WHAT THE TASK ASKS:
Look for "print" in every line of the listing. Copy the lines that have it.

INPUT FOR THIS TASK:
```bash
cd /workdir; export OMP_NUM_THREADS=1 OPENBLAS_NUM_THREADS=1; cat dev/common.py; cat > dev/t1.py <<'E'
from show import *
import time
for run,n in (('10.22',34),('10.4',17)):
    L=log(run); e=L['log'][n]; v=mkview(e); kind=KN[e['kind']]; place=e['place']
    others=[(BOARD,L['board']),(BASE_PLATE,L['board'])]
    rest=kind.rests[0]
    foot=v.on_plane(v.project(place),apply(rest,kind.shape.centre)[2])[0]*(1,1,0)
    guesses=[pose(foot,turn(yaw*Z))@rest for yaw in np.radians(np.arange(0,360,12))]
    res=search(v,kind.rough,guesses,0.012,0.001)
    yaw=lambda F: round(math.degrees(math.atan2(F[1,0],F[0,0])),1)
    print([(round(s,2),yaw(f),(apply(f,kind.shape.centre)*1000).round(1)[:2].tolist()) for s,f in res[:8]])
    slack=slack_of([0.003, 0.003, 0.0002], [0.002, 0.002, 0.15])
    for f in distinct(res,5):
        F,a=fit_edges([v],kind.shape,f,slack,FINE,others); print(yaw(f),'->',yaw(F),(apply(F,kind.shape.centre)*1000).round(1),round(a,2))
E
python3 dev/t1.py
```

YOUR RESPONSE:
    print([(round(s,2),yaw(f),(apply(f,kind.shape.centre)*1000).round(1)[:2].tolist()) for s,f in res[:8]])
        F,a=fit_edges([v],kind.shape,f,slack,FINE,others); print(yaw(f),'->',yaw(F),(apply(F,kind.shape.centre)*1000).round(1),round(a,2))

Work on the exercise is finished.